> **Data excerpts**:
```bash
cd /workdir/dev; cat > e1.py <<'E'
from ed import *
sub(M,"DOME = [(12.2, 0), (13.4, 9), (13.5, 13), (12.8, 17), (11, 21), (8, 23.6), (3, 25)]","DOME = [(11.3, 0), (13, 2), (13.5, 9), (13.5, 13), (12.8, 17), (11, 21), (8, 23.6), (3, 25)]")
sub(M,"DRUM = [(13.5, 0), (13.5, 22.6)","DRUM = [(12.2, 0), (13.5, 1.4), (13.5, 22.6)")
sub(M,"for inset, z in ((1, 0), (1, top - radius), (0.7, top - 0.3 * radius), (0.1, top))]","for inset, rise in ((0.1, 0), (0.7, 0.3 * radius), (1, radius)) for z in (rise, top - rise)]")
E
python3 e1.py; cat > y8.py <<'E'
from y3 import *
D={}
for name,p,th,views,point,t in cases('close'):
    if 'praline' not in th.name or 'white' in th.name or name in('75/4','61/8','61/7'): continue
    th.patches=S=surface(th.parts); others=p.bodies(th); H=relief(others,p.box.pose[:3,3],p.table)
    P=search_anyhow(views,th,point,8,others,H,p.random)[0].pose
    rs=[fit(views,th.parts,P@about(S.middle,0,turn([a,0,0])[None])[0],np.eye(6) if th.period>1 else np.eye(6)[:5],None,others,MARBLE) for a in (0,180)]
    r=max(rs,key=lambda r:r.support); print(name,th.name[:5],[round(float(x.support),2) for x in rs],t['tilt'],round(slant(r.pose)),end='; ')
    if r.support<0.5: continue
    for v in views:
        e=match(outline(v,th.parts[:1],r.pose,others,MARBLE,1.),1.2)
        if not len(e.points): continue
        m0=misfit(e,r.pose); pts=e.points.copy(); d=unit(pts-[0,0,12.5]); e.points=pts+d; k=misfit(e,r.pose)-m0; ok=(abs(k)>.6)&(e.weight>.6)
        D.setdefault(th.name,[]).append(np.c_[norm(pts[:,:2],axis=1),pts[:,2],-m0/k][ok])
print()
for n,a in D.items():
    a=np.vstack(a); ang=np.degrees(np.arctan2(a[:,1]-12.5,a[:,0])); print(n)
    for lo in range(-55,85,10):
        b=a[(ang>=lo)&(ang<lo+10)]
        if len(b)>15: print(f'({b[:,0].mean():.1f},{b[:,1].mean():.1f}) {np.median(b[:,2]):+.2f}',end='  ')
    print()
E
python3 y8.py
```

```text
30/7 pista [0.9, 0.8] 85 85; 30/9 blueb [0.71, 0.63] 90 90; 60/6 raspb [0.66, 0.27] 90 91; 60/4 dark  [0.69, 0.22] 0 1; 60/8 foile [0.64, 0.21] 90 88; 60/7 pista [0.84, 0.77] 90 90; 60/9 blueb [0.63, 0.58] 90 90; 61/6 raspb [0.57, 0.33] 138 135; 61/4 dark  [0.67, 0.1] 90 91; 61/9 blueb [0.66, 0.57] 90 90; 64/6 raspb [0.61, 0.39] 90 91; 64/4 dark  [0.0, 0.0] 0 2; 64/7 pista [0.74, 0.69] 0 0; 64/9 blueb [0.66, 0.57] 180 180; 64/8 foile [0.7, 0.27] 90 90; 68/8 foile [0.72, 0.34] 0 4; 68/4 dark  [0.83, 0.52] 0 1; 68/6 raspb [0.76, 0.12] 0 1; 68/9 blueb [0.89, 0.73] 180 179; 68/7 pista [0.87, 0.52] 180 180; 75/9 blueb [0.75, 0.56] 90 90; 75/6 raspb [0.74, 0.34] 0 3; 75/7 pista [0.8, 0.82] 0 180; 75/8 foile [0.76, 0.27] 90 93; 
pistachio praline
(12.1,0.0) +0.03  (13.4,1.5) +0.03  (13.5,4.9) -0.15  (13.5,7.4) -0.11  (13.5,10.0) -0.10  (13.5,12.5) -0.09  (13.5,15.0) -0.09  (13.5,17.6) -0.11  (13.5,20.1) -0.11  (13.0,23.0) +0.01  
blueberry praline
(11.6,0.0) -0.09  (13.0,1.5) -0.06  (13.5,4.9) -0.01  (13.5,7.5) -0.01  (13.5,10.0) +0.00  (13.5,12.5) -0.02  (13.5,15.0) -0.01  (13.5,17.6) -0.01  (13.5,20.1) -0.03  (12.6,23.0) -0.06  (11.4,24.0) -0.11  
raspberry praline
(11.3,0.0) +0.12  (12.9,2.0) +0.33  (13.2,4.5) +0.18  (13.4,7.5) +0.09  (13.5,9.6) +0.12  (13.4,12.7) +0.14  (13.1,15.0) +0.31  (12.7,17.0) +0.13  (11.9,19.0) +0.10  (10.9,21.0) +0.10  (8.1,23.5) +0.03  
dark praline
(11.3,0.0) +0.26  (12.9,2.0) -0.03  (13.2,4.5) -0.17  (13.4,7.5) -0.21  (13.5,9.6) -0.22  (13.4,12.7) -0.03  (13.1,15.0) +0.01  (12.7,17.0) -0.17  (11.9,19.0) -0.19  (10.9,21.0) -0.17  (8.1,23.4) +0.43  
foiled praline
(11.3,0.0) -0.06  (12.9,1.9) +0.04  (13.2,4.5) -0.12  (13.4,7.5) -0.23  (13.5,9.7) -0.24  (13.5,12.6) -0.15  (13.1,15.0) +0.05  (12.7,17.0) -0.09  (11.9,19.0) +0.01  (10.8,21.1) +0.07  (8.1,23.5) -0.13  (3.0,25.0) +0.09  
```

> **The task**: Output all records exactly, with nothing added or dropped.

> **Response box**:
```bash
cd /workdir/dev; cat > e1.py <<'E'
from ed import *
sub(M,"DOME = [(12.2, 0), (13.4, 9), (13.5, 13), (12.8, 17), (11, 21), (8, 23.6), (3, 25)]","DOME = [(11.3, 0), (13, 2), (13.5, 9), (13.5, 13), (12.8, 17), (11, 21), (8, 23.6), (3, 25)]")
sub(M,"DRUM = [(13.5, 0), (13.5, 22.6)","DRUM = [(12.2, 0), (13.5, 1.4), (13.5, 22.6)")
sub(M,"for inset, z in ((1, 0), (1, top - radius), (0.7, top - 0.3 * radius), (0.1, top))]","for inset, rise in ((0.1, 0), (0.7, 0.3 * radius), (1, radius)) for z in (rise, top - rise)]")
E
python3 e1.py; cat > y8.py <<'E'
from y3 import *
D={}
for name,p,th,views,point,t in cases('close'):
    if 'praline' not in th.name or 'white' in th.name or name in('75/4','61/8','61/7'): continue
    th.patches=S=surface(th.parts); others=p.bodies(th); H=relief(others,p.box.pose[:3,3],p.table)
    P=search_anyhow(views,th,point,8,others,H,p.random)[0].pose
    rs=[fit(views,th.parts,P@about(S.middle,0,turn([a,0,0])[None])[0],np.eye(6) if th.period>1 else np.eye(6)[:5],None,others,MARBLE) for a in (0,180)]
    r=max(rs,key=lambda r:r.support); print(name,th.name[:5],[round(float(x.support),2) for x in rs],t['tilt'],round(slant(r.pose)),end='; ')
    if r.support<0.5: continue
    for v in views:
        e=match(outline(v,th.parts[:1],r.pose,others,MARBLE,1.),1.2)
        if not len(e.points): continue
        m0=misfit(e,r.pose); pts=e.points.copy(); d=unit(pts-[0,0,12.5]); e.points=pts+d; k=misfit(e,r.pose)-m0; ok=(abs(k)>.6)&(e.weight>.6)
        D.setdefault(th.name,[]).append(np.c_[norm(pts[:,:2],axis=1),pts[:,2],-m0/k][ok])
print()
for n,a in D.items():
    a=np.vstack(a); ang=np.degrees(np.arctan2(a[:,1]-12.5,a[:,0])); print(n)
    for lo in range(-55,85,10):
        b=a[(ang>=lo)&(ang<lo+10)]
        if len(b)>15: print(f'({b[:,0].mean():.1f},{b[:,1].mean():.1f}) {np.median(b[:,2]):+.2f}',end='  ')
    print()
E
python3 y8.py
```

```text
30/7 pista [0.9, 0.8] 85 85; 30/9 blueb [0.71, 0.63] 90 90; 60/6 raspb [0.66, 0.27] 90 91; 60/4 dark  [0.69, 0.22] 0 1; 60/8 foile [0.64, 0.21] 90 88; 60/7 pista [0.84, 0.77] 90 90; 60/9 blueb [0.63, 0.58] 90 90; 61/6 raspb [0.57, 0.33] 138 135; 61/4 dark  [0.67, 0.1] 90 91; 61/9 blueb [0.66, 0.57] 90 90; 64/6 raspb [0.61, 0.39] 90 91; 64/4 dark  [0.0, 0.0] 0 2; 64/7 pista [0.74, 0.69] 0 0; 64/9 blueb [0.66, 0.57] 180 180; 64/8 foile [0.7, 0.27] 90 90; 68/8 foile [0.72, 0.34] 0 4; 68/4 dark  [0.83, 0.52] 0 1; 68/6 raspb [0.76, 0.12] 0 1; 68/9 blueb [0.89, 0.73] 180 179; 68/7 pista [0.87, 0.52] 180 180; 75/9 blueb [0.75, 0.56] 90 90; 75/6 raspb [0.74, 0.34] 0 3; 75/7 pista [0.8, 0.82] 0 180; 75/8 foile [0.76, 0.27] 90 93; 
pistachio praline
(12.1,0.0) +0.03  (13.4,1.5) +0.03  (13.5,4.9) -0.15  (13.5,7.4) -0.11  (13.5,10.0) -0.10  (13.5,12.5) -0.09  (13.5,15.0) -0.09  (13.5,17.6) -0.11  (13.5,20.1) -0.11  (13.0,23.0) +0.01  
blueberry praline
(11.6,0.0) -0.09  (13.0,1.5) -0.06  (13.5,4.9) -0.01  (13.5,7.5) -0.01  (13.5,10.0) +0.00  (13.5,12.5) -0.02  (13.5,15.0) -0.01  (13.5,17.6) -0.01  (13.5,20.1) -0.03  (12.6,23.0) -0.06  (11.4,24.0) -0.11  
raspberry praline
(11.3,0.0) +0.12  (12.9,2.0) +0.33  (13.2,4.5) +0.18  (13.4,7.5) +0.09  (13.5,9.6) +0.12  (13.4,12.7) +0.14  (13.1,15.0) +0.31  (12.7,17.0) +0.13  (11.9,19.0) +0.10  (10.9,21.0) +0.10  (8.1,23.5) +0.03  
dark praline
(11.3,0.0) +0.26  (12.9,2.0) -0.03  (13.2,4.5) -0.17  (13.4,7.5) -0.21  (13.5,9.6) -0.22  (13.4,12.7) -0.03  (13.1,15.0) +0.01  (12.7,17.0) -0.17  (11.9,19.0) -0.19  (10.9,21.0) -0.17  (8.1,23.4) +0.43  
foiled praline
(11.3,0.0) -0.06  (12.9,1.9) +0.04  (13.2,4.5) -0.12  (13.4,7.5) -0.23  (13.5,9.7) -0.24  (13.5,12.6) -0.15  (13.1,15.0) +0.05  (12.7,17.0) -0.09  (11.9,19.0) +0.01  (10.8,21.1) +0.07  (8.1,23.5) -0.13  (3.0,25.0) +0.09  
```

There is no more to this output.